- Born: 14 December 1949 Dhaka, Pakistan
- Died: 21 January 2014 (aged 64) Dhaka, Bangladesh
- Occupation: Film director
- Years active: 1985–2014
- Notable work: Sahoshi Manush Chai, Praner Cheye Priyo, Sahoshi Manush Chai
- Awards: Meril-Prothom Alo Awards, Bachsas Award

= Mohammad Hannan =

Bangladeshi film director (1949 – 2014)

Mohammad Hannan (14 December 1949 – 21 January 2014) was a Bangladeshi film director and producer. He was known for directing several notable commercial films in Dhallywood. He entered the film industry as an assistant to Baby Islam. His first film was Rai Binodini (1985). His notable films include Bikkhob (1994), Praner Cheye Priyo (1997), Bidroho Charidike (2000), and Sahoshi Manush Chai (2003). He won the Bachsas Award for Best Dialogue Writer. His last film, Shikhandi Kotha (2013), won the Meril-Prothom Alo Award in the Best Film Director category.

==Career==
Mohammad Hannan was born on 14 December 1949 in Barisal District, then part of East Pakistan (now Bangladesh).

He entered the film industry as an assistant to renowned cinematographer and director Baby Islam. His directorial debut, Rai Binodini, was released in 1985. In the following years, he directed several other films, including Mala Bodal, Maiyar Nam Moyna, Abarod, and Bichchhed.

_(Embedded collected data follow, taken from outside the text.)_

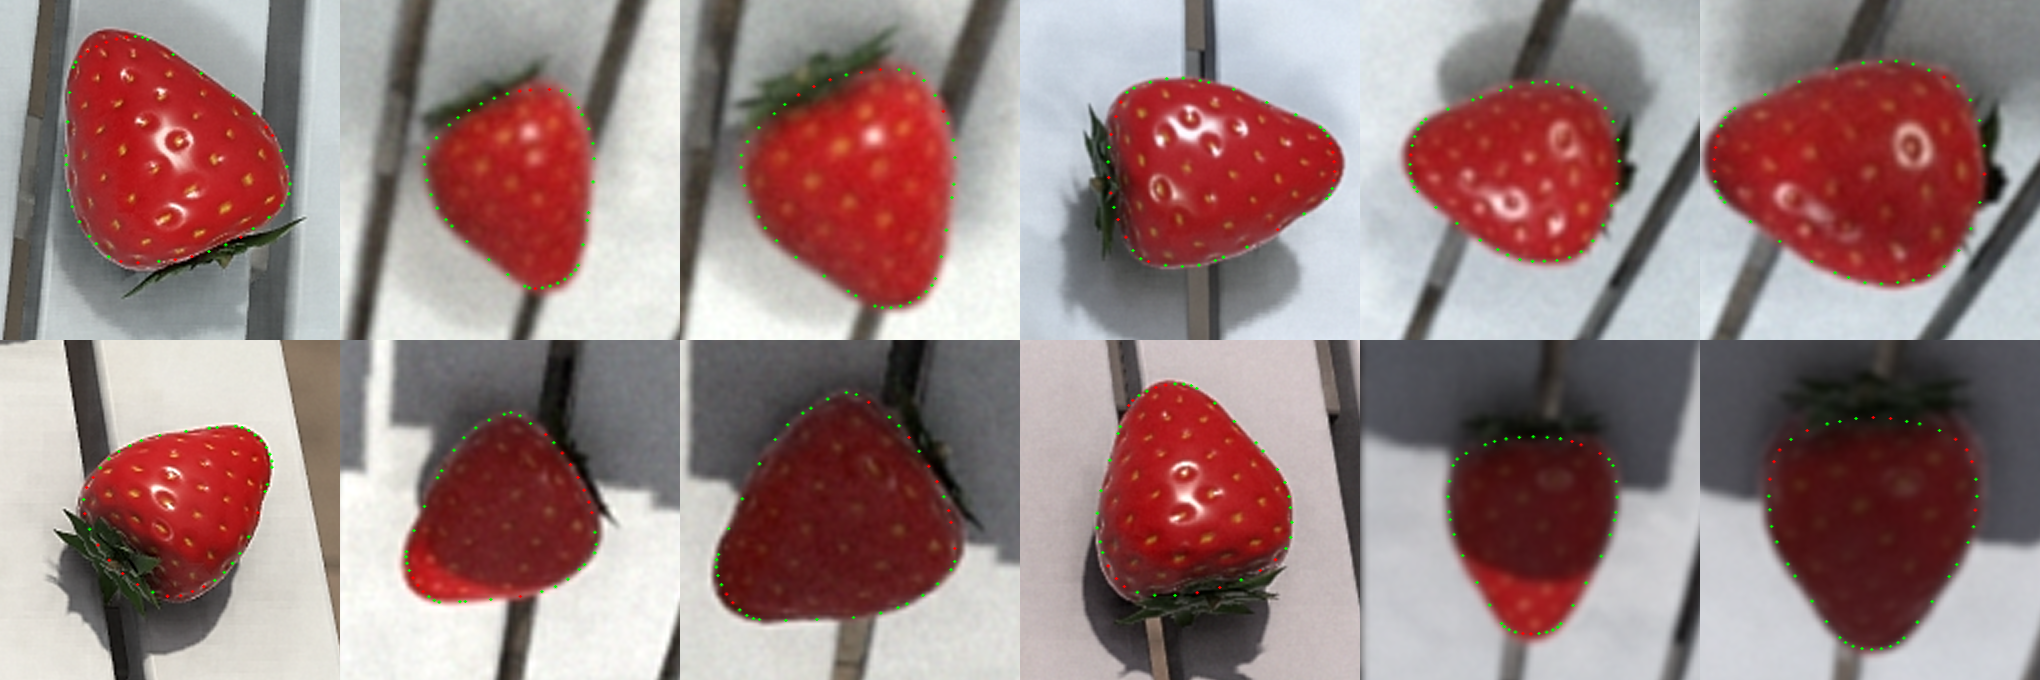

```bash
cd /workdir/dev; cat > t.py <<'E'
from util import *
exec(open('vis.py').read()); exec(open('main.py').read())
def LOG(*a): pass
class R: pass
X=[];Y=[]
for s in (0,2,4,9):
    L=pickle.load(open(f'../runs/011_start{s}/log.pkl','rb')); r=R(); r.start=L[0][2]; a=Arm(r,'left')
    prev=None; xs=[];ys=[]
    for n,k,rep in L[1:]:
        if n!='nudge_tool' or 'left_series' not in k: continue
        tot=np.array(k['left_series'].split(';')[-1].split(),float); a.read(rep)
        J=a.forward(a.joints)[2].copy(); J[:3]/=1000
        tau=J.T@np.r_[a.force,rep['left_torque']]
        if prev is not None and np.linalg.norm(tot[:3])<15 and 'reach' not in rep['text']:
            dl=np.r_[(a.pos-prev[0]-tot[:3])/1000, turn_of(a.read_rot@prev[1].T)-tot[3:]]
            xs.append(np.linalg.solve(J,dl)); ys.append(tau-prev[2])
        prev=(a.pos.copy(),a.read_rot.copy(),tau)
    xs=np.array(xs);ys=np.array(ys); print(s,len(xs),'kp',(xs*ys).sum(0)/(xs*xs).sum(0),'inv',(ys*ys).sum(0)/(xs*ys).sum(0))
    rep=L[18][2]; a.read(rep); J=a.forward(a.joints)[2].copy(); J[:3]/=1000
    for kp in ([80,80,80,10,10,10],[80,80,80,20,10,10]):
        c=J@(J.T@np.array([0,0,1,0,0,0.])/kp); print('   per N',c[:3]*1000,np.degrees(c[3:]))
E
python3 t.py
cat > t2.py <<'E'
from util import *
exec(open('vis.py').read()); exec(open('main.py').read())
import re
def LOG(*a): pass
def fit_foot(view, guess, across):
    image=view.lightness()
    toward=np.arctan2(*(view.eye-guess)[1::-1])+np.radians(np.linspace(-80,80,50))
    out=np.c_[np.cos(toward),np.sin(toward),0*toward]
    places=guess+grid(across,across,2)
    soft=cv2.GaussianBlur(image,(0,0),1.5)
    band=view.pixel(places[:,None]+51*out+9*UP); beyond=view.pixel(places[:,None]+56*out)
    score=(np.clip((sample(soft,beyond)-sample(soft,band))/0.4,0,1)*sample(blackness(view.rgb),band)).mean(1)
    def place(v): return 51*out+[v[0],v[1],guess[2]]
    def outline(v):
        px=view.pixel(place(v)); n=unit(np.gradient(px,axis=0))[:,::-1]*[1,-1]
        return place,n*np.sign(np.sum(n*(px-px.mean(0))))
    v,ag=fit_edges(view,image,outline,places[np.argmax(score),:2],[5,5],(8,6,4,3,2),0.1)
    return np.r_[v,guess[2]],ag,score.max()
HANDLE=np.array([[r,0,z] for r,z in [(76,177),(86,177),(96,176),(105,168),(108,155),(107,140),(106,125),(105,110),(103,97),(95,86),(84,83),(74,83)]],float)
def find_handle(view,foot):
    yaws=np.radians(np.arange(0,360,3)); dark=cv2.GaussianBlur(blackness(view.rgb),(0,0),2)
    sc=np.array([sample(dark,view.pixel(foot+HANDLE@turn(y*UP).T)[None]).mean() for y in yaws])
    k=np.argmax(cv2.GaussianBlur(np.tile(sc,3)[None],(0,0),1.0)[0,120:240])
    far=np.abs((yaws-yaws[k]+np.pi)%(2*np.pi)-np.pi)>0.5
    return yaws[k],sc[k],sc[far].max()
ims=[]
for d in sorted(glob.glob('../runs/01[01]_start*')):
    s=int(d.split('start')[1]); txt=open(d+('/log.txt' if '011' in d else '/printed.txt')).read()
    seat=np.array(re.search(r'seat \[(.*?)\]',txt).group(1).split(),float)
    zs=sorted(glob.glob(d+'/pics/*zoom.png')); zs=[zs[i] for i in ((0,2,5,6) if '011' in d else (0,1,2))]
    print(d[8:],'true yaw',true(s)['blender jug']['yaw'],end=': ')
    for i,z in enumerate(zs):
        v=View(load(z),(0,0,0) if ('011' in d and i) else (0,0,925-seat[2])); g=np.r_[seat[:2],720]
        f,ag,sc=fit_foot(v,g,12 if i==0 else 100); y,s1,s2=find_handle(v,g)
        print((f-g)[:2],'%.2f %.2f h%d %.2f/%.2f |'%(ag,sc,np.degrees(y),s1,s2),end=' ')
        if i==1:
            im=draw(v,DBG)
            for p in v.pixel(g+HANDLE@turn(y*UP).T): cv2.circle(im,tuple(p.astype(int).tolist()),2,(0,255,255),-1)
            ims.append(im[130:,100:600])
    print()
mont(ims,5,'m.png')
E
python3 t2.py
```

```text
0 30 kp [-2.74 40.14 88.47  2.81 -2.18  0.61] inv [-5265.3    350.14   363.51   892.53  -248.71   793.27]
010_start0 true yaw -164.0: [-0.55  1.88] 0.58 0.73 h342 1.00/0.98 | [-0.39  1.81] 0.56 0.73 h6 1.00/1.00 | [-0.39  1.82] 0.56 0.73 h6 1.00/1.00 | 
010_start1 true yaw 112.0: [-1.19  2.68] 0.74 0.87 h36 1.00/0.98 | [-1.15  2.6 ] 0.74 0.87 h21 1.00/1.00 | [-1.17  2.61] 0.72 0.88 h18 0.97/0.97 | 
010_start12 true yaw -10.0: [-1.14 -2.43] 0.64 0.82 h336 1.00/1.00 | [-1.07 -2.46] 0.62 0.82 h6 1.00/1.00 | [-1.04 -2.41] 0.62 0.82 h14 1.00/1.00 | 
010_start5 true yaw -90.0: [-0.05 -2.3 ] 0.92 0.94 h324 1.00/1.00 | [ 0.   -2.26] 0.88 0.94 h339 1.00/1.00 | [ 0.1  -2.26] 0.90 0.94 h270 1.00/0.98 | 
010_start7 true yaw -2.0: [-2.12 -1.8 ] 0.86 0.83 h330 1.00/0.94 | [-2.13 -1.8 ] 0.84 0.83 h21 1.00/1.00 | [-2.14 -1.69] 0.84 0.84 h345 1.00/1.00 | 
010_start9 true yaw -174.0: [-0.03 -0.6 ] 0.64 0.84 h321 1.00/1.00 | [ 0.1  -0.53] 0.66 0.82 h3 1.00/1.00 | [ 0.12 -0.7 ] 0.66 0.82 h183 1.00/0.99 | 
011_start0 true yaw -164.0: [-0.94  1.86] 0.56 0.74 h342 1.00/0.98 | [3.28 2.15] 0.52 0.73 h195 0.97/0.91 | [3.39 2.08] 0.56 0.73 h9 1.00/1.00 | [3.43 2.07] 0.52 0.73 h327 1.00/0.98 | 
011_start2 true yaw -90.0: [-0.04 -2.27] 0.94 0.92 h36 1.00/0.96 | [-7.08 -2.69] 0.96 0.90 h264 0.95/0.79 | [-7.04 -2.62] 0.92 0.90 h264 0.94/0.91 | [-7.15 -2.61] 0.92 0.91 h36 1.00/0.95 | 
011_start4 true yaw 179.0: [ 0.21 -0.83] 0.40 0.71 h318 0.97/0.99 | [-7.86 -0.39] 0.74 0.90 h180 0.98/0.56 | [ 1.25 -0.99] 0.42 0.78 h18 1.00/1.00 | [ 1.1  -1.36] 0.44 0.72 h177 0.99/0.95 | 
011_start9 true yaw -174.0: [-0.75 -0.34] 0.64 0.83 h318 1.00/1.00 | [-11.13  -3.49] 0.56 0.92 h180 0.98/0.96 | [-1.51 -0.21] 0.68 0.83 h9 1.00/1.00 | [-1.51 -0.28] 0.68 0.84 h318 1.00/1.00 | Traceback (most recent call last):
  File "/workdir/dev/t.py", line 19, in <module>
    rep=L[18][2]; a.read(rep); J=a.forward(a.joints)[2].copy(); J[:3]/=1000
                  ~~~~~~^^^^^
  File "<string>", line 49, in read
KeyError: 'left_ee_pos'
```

In 1994, he directed Bikkhov, a film addressing campus violence and terrorism, featuring popular actors Salman Shah and Shabnur in the lead roles. He later planned to cast the same duo in Praner Cheye Priyo (1997), but following the untimely death of Salman Shah, actor Riaz replaced him in the project. The following year, Hannan directed Bhalobashi Tomake (1998).

Mohammad Hannan won the Bachsas Award for Best Dialogue Writer for his work in the film Bidroh Charidike (2000). In the early 2000s, he directed several other films, including Sabdhan, Khobordar, Dalpati, and Pore Na Chokher Polok. His 2003 film Sahoshi Manush Chai received three awards at the 28th Bangladesh National Film Awards.

He has directed socially engaging and emotional films like Nayan Bhor Jal, Jibon Ek Sangram, Bhalobasha Bhalobasha, and Tip Tip Brishti.

In 2010, Hannan was elected president of the Bangladesh Film Directors' Association.

On 21 January 2014, he died from a cardiac arrest while traveling by launch from Dhaka to Barisal. Following funeral prayers at the Bangladesh Film Development Corporation (BFDC), he was laid to rest in Karapur, Barisal.